In this study, the water quality regulation and biomass evaluation of the recirculating aquaculture system (RAS) of Litopenaeus vannamei were studied. The study was divided into five stages. Firstly, the cultural pond was optimized based on the rectangular pond in the old seedling workshop, the aeration pattern of microporous nanotubes in the rectangular pond is analyzed and optimized by using computational fluid dynamics, so as to determine the aeration mode and inlet flow rate most suitable for the rectangular pond. The sewage problem in the shrimp pond was solved, and the water environment in the shrimp pond was kept clean. In the second stage, water quality control technology based on process control was applied to design and construct a recirculating aquaculture system with variable flow based on micro-screen filter detecting turbidity. Machine learning algorithm was used to develop a drum filter and recirculating pump united controlling model to ensure the clean and stable water environment in the recirculating aquaculture system. In the third stage, the eyeballs in shrimp image were extracted as the feature points and the length of the eyeball axis was extracted by image processing technology. Regression models were constructed between the long axis and the body weight. This model is the application basis of intelligent biomass assessment technology. In the fourth stage, the deep learning was used to construct the underwater shrimp recognition and quantity detection model. The biomass model constructed in the third stage was used to calculate the cultured biomass in the system. In the fifth part, the production prediction model of Litopenaeus vannamei in recirculating aquaculture system based on machine learning was constructed. Multiple linear regression, artificial neural network, and support vector machine were used to construct the relationship between water quality and biomass. By comparing and evaluating the models, the optimal model for predicting shrimp yield was selected. The output of the model can effectively evaluate the water environment.

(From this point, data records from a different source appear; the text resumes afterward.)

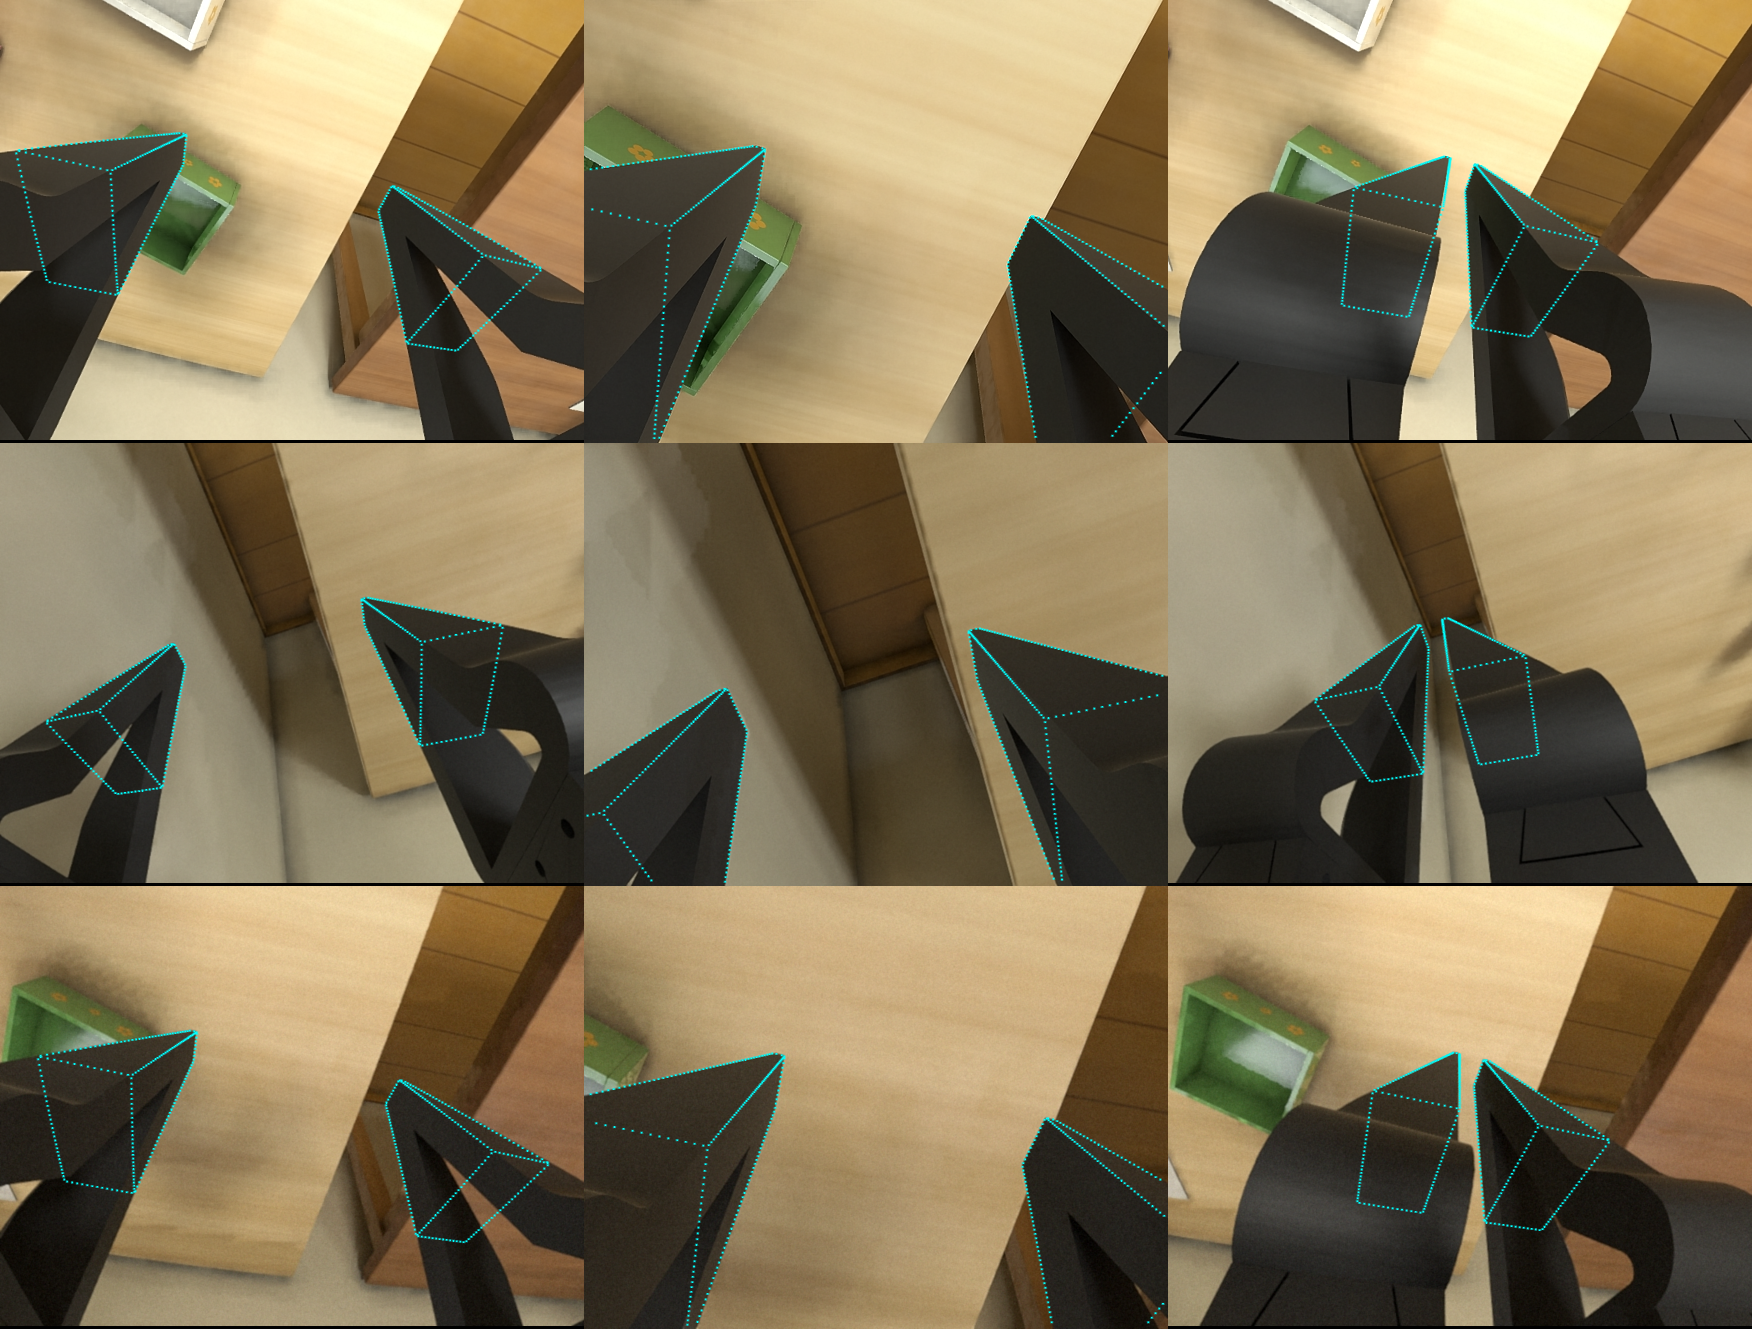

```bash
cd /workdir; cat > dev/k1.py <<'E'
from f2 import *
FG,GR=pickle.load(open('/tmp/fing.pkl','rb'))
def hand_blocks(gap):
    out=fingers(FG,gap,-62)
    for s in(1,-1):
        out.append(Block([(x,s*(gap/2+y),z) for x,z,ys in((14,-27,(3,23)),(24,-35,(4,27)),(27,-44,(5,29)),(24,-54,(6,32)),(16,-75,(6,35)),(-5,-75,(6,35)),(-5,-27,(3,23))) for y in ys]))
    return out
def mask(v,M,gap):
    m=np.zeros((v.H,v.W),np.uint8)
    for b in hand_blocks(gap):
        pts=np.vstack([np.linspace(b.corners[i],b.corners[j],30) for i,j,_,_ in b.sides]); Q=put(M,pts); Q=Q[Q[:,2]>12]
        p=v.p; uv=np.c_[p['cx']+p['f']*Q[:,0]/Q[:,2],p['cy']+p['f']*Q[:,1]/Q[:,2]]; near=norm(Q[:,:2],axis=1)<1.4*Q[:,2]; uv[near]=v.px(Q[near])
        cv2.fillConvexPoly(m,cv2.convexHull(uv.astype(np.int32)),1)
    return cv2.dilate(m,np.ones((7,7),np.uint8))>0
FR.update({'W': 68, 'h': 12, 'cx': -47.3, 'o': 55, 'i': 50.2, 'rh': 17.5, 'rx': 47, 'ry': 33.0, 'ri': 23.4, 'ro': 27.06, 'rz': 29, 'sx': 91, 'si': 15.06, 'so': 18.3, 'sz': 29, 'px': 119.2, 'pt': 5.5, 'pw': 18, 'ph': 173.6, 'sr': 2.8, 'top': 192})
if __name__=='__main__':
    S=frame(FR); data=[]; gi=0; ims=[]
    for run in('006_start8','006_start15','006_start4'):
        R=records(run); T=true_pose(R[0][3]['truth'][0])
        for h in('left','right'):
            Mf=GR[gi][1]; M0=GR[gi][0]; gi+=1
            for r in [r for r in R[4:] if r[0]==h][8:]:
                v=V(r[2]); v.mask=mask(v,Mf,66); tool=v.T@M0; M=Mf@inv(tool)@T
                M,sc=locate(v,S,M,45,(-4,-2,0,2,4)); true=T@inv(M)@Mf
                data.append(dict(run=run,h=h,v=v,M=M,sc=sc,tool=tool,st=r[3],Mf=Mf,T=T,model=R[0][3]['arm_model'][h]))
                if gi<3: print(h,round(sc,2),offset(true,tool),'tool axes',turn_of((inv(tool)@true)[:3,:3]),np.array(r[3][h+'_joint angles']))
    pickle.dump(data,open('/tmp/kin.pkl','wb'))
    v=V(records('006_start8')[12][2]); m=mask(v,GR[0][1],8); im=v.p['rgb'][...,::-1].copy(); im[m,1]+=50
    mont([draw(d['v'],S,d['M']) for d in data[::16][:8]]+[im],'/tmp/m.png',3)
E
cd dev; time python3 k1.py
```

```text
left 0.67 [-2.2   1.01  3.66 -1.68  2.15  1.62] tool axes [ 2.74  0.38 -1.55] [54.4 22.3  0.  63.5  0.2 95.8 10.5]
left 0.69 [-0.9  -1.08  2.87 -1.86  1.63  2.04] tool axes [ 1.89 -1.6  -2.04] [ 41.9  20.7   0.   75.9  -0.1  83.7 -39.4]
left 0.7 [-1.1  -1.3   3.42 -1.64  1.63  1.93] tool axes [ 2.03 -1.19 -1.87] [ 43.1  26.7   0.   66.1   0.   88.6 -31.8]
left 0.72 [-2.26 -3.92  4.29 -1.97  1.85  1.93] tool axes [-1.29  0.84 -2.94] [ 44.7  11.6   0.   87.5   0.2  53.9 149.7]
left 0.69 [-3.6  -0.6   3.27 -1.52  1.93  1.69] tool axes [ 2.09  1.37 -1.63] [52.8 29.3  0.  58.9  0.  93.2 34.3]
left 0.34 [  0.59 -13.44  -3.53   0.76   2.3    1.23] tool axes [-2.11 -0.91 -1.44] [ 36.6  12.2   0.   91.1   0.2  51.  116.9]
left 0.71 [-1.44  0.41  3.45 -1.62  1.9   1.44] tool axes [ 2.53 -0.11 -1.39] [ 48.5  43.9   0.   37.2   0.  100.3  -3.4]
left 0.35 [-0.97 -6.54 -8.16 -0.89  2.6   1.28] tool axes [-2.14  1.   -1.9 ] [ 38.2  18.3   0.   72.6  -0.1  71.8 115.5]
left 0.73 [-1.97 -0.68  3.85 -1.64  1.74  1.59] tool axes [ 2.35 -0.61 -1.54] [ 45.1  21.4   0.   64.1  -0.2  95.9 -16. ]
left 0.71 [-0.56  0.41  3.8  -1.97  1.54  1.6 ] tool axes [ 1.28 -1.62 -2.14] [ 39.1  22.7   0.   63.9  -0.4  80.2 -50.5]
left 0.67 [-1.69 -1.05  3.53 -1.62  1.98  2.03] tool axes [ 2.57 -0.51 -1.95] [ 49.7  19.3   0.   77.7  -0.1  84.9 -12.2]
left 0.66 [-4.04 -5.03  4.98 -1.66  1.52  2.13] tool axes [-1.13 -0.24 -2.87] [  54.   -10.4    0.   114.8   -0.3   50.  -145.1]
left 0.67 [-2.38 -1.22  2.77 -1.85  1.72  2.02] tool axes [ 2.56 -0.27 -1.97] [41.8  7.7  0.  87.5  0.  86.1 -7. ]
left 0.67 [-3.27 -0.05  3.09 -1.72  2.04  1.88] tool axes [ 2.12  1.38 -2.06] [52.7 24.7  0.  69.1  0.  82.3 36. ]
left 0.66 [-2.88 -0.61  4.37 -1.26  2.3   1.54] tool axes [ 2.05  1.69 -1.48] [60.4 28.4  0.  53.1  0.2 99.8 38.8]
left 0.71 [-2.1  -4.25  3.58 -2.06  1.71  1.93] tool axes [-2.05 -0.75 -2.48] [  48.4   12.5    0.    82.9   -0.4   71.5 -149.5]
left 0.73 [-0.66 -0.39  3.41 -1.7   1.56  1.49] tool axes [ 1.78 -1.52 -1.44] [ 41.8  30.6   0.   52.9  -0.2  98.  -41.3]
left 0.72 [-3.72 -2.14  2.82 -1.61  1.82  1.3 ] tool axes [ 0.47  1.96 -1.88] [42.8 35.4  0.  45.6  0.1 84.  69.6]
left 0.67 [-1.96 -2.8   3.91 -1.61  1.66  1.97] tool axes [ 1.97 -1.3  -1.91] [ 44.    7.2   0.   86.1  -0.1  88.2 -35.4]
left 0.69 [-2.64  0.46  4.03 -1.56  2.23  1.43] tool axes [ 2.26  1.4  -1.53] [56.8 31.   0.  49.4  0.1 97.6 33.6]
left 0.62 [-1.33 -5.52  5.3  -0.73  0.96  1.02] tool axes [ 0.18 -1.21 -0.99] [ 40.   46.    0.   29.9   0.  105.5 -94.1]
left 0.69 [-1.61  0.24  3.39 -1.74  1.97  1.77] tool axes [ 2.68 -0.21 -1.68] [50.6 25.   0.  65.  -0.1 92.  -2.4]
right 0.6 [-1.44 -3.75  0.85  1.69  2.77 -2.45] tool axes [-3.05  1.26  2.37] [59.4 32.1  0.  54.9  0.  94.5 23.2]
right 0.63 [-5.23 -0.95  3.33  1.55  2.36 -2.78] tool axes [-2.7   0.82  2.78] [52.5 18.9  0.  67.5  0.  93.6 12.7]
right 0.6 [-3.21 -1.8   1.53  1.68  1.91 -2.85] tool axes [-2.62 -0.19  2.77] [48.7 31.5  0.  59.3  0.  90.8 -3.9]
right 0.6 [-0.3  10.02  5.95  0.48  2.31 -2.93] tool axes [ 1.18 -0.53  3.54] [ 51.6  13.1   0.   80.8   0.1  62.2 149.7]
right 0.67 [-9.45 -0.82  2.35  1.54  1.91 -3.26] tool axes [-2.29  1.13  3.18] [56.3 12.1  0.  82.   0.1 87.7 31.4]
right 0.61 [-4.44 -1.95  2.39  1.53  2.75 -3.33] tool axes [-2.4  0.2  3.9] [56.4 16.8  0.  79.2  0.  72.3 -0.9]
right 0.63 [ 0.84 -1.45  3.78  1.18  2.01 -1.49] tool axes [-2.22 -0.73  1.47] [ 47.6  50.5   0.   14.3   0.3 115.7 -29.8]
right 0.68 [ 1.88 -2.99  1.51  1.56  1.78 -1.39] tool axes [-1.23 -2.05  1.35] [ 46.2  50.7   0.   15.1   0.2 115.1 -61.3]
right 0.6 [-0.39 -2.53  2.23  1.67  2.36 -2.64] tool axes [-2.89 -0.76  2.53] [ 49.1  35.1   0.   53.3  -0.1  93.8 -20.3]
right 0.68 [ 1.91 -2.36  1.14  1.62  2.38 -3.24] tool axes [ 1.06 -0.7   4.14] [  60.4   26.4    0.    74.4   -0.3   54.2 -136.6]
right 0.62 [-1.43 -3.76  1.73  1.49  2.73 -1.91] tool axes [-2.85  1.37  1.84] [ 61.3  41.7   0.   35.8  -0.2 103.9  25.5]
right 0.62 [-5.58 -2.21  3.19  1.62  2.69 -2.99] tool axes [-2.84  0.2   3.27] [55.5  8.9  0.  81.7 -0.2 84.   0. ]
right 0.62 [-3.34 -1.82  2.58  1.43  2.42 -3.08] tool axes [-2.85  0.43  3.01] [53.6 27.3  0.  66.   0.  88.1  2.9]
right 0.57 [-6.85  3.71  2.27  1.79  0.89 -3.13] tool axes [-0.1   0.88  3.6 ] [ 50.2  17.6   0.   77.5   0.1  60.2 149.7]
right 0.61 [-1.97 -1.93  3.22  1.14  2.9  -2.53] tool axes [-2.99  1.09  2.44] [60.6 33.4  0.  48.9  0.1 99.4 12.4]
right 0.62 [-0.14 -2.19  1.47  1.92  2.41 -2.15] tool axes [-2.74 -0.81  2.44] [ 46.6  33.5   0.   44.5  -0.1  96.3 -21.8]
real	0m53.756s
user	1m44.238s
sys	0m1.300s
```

The main results of this dissertation are as follows:
The performance of sewage collection and aeration in rectangular water tanks were compared among three fine-pore aeration tube (disc-type diffuser, four corner-type diffuser and distribute-type diffuser) layouts at three airflow rates, 6, 18, and 30 m3/h. The results of computational fluid dynamics (CFD) modeling and bait collection tests revealed that sewage collection using the four corner-type diffuser was better than using the disc-type diffuser and the distribute-type diffuser. Using the four corner-type diffuser, a strip-shaped sewage collector could be set up at the bottom of the tank to collect sewage at an airflow rate of 18 m3/h and a disc-shaped sewage collector could be set up at the bottom of the tank to collect sewage at an air flow rate of 30 m3/h. In terms of aeration, volumetric oxygen transfer coefficient (KLa20), standard oxygen transfer rate (SOTR), and standard oxygen transfer efficiency (SOTE) of the distribute-type diffuser were all the highest at the three air flow rates, followed by four corner-type diffuser, and finally the disc-type diffuser, indicating that the aeration performance in the distribute-type diffuser was optimal. However, there were no significant differences in KLa20, SOTR, and SOTE between the four corner-type diffuser and the distribute-type diffuser at both 18 and 30 m3/h airflow rates. Therefore, the four corner-type diffuser was the optimal choice for recirculating aquaculture, considering the sewage collection and aeration requirements.
The recirculating volume was set as three gradients (55 m3/h, 65 m3/h, and 75 m3/h), and the experiment of variable flow recirculating aquaculture was carried out within 60d. When the recirculation volume were 55 m3/h, 65 m3/h, and 75 m3/h respectively, the mass concentration of ammonia nitrogen and nitrite nitrogen can be maintained at low levels under high recirculating volume. The results showed that high circulating volume was beneficial to keep water clean. The fitting relationship between turbidity and backwash number under three different flow are y=0.2883x+0.6476, y=0.3356x+2.9733, and y=0.502x+1.9866, with the regression coefficient of 0.8974, 0.9029, and 0.9256 respectively. The threshold of the average backwash number of the micro-screen filter in each unit time period (0.5h) under the three recirculation gradients were 4, 9 and 11 times, respectively. The threshold value was used as the classification basis of the three gradients, 1 was labeled as increasing and -1 was labeled as decreasing. The classification model of support vector machine was constructed with sensor data as the explanatory variables. The parameters of SVM model were optimized by grid optimization and the F-score of the training set and the test set were 100% and 97.83, respectively. The results of the model construction evaluated well and can be used for the intelligent flow regulation of the recirculation aquaculture system with variable flow.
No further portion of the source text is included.